Paper Structure (14 sections, 5 equations, 4 figures, 1 table)

This paper contains 14 sections, 5 equations, 4 figures, 1 table.

Figures (4)

  • Figure 1: Impact of Signal and Frequency Dropout on Structural Integrity. Left subplots show feature maps with traditional (Signal) Dropout ($p$ = 0.1, top) and Frequency Dropout ($p$ = 0.1, bottom). The middle subplots display Sobel gradient maps, while the right subplots illustrate structural changes by comparing pre- and post-Dropout gradients (red indicates intensified gradients, suggesting the emergence of new structures, and blue reflects diminished gradients, revealing blurring and disruption of existing structures). Signal Dropout introduces non-uniform changes in the gradient map, creating new edges while disrupting existing ones.
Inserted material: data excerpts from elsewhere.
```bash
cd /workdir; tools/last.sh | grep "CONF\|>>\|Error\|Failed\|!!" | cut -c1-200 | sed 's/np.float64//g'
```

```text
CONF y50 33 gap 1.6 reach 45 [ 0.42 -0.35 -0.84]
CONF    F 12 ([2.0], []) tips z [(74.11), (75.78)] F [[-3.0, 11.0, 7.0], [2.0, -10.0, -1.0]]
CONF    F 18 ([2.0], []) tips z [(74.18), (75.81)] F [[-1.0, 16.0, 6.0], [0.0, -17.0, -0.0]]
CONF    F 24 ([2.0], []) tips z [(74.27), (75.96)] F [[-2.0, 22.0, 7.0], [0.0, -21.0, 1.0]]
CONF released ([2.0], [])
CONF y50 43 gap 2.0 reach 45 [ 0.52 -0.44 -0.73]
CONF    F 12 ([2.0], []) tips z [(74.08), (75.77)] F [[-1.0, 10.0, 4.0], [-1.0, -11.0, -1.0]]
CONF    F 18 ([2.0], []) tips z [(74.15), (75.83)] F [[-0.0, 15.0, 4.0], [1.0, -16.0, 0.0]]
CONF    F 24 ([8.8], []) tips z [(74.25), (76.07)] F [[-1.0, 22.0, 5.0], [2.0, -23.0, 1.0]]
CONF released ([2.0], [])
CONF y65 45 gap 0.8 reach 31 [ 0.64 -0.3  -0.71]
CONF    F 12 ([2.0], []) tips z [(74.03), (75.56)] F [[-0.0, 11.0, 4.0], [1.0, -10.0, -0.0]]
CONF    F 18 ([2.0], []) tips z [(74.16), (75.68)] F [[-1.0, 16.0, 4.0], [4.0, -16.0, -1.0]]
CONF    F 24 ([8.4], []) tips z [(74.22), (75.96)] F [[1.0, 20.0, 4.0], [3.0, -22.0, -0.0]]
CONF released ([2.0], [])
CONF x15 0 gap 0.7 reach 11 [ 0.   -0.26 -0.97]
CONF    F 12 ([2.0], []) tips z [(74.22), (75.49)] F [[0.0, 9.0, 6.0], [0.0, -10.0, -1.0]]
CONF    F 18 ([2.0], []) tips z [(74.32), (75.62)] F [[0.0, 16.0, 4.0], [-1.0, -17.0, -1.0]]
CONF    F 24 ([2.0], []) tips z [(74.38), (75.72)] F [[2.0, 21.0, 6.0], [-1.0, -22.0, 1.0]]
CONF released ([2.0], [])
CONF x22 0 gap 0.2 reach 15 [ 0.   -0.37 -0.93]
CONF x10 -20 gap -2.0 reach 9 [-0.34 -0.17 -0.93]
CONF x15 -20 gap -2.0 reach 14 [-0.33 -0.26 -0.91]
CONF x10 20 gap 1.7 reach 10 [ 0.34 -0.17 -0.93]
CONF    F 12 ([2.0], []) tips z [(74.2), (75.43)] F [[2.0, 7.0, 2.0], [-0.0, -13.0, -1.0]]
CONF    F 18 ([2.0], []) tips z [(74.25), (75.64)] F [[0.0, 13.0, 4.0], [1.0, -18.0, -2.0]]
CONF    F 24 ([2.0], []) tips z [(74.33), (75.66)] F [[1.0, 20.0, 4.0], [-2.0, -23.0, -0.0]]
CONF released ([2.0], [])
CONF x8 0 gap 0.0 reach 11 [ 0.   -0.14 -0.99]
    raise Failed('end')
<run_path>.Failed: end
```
In contrast, Frequency Dropout maintains more uniform changes across imaging features, preserving spatial dependencies. For example, gradient changes follow edges, rather than appearing irregular at the voxel level.
  • Figure 2: Calibration of uncertainty estimates for the best dropout configurations (rates and layer placements) of frequency (red) and signal dropout (blue). Subplots show the discrepancy between MC-dropout uncertainties and full (no-dropout) model errors. Frequency dropout aligns uncertainty estimates more accurately across tasks, while preserving segmentation performance similar to the full model (Table \ref{['table1']}).
  • Figure 3: Calibration of MC-dropout uncertainty estimates with model errors, measured by Expected Calibration Error (ECE) ($\downarrow$) for different dropout configurations, including dropout rates and layer placements: Encoder Dilution, Decoder Dilution, and Global Dilution.
  • Figure 4: MC-dropout uncertainty maps for segmentation tasks using Signal and Frequency Dropout. Large subplots show regions of ground truth (yellow line), full model prediction (blue line), and segmentation errors (red region). Small subplots present uncertainty maps: top for Signal Dropout, bottom for Frequency Dropout, with uncertainty measured as the standard deviation of voxel-level predictions across MC repetitions. Each plot uses the optimal dropout configuration for its approach.